I tak zakończyliśmy to przesympatyczne popołudnie i wieczór.
Fajnie, że udało Wam się zagrać jeszcze w drugą grę. Choć nowa Cywilizacja to dość szybka gra.
Jaka w ogóle jest Twoja opinia na jej temat? Mi się wydała dość prosta i szczerze mówiąc średnio mi się spodobała. W poprzednią zawsze dostawałem ciężkie baty od Kuby, ale mimo wszystko mając do wyboru te dwie gry, wybrałbym tę starszą.
LikeLike
Moje zdanie nt. nowej Cywilizacji planszowej vs. starej jest dokładnie takie samo jak odnośnie gry komputerowej: wersja podstawowa nowej wersji jest o niebo lepsza niż starej wersji, ale dużo słabsza od starej wersji z wszystkimi dodatkami. Dodatkowo, nowa planszowa Cywilizacja umieszcza graczy za daleko od siebie więc brakuje mi negatywnej interakcji 🙂
Co do statystyki starej planszowej Cywilizacji: w 8 grach, które grałem z Kubą on wygrał 4 a ja tez 4 więc tak źle nie jest 🙂 (blog i excel prawdę Ci powie:))
LikeLike
Hehe. 🙂 Może masz rację. Jak wyjdą dodatki to będzie inna gra.
Na tę chwilę faktycznie mało interakcji, choć akurat w naszej grze to była kwestia wyboru, a nie specyfiki gry.
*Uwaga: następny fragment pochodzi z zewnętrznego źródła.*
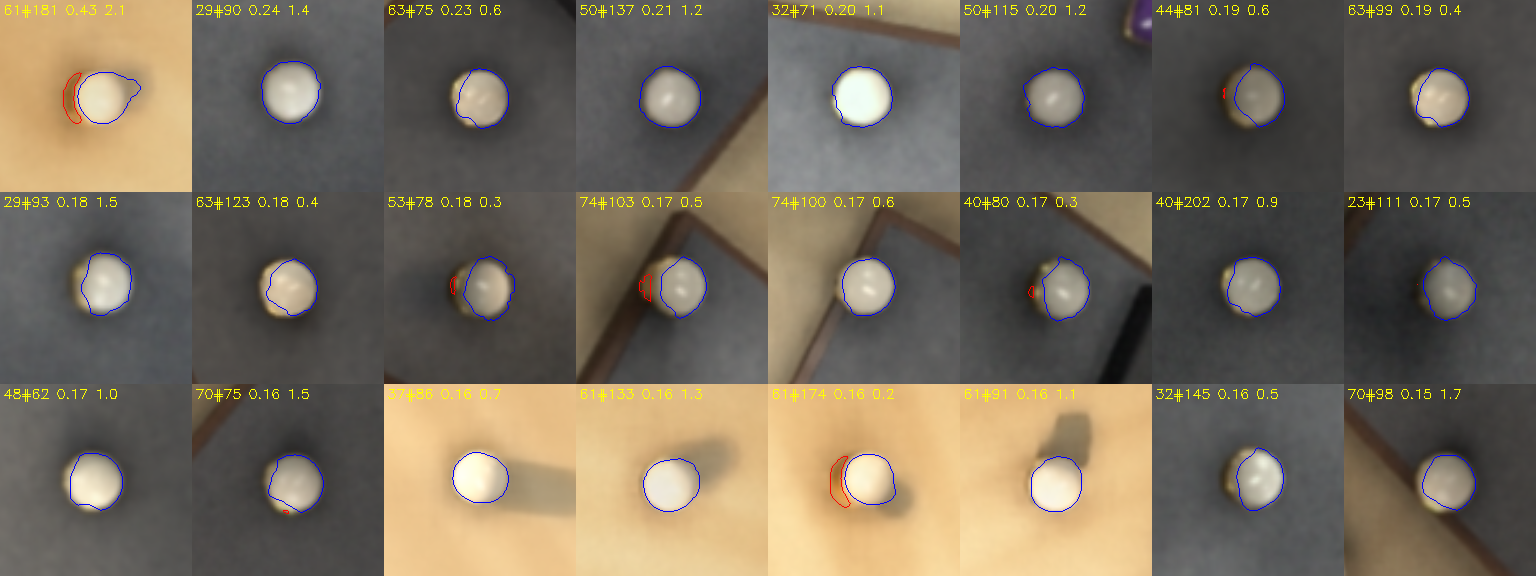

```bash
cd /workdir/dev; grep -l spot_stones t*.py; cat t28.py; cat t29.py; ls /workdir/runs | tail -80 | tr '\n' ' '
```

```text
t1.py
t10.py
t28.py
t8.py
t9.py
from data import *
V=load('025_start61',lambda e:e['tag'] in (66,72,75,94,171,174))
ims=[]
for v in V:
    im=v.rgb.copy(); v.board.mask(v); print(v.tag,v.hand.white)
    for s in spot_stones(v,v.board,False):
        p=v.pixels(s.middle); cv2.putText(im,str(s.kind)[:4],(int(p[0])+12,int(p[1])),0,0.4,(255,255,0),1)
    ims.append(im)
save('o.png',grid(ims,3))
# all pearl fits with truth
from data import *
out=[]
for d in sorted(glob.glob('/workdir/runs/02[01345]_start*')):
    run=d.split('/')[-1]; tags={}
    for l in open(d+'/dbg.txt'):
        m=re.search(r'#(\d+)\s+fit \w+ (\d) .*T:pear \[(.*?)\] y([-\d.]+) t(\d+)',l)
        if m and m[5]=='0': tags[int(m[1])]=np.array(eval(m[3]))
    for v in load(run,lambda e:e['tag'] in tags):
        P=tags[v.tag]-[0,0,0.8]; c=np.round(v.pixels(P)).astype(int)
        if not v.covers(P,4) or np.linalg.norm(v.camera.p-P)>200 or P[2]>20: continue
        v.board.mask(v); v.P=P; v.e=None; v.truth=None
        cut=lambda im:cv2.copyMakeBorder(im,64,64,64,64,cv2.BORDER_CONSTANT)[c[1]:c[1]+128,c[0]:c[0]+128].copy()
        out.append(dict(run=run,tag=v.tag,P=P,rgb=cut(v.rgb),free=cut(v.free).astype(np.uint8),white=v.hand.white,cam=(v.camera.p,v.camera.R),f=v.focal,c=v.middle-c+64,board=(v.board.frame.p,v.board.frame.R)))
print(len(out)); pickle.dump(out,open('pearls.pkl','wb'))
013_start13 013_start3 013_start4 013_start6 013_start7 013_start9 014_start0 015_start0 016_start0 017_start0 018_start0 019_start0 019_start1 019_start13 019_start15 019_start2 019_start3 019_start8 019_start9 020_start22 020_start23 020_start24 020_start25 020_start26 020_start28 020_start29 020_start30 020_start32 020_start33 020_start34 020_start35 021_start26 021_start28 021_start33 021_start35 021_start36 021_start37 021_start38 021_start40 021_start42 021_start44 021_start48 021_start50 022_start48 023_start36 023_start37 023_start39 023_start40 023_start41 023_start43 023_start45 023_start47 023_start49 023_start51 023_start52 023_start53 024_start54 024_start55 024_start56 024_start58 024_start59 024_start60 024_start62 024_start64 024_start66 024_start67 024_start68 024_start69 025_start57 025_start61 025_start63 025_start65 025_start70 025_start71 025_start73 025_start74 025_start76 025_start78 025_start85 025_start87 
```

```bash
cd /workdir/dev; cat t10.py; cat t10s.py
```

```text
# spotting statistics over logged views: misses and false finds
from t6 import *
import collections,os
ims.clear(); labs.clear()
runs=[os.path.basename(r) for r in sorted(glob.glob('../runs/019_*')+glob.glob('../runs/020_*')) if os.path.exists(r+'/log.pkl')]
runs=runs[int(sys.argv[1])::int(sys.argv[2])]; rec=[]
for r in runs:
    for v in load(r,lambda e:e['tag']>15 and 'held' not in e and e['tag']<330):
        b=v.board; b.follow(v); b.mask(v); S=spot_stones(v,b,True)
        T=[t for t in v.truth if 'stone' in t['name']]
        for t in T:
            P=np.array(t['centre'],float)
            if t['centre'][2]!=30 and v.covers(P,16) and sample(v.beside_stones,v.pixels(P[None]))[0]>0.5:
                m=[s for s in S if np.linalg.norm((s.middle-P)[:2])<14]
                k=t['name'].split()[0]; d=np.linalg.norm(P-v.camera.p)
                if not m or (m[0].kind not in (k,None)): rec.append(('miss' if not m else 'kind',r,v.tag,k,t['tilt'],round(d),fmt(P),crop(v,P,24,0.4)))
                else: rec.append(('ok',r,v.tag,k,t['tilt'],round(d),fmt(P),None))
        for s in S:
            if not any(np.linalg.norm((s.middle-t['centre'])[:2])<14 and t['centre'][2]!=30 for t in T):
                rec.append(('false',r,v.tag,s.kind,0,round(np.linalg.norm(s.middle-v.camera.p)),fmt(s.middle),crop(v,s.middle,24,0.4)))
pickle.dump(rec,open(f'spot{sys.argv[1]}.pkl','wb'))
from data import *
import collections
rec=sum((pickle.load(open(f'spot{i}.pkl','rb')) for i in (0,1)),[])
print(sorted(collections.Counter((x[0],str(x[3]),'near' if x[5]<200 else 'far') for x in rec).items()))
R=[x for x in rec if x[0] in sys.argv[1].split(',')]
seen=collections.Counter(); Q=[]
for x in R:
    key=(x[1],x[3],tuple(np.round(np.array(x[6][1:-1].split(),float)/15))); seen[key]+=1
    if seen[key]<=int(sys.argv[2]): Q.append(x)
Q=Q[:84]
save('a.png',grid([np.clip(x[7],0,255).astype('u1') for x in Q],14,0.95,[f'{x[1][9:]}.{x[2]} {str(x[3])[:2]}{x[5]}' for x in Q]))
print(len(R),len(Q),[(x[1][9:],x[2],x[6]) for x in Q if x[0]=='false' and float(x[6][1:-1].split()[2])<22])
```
Pamiętam, że miałem miasta dość blisko Kuby i w pewnym momencie agresja wisiała w powietrzu.
No to statystyki masz z pewnością lepsze ode mnie. 😉
LikeLike
Antike brzmi super – lubię gry osadzone w starożytności. Dopiero niedawno odkryłem Marco Polo i bardzo mi się podoba, chociaż zajęło mi chwilę jej zrozumienie 😛 pozdrawiam
LikeLike
Potwierdzam, bardzo dobry wstęp do gier starożytnych – w miarę nieskomplikowane zasady, dużo możliwości plus klimat!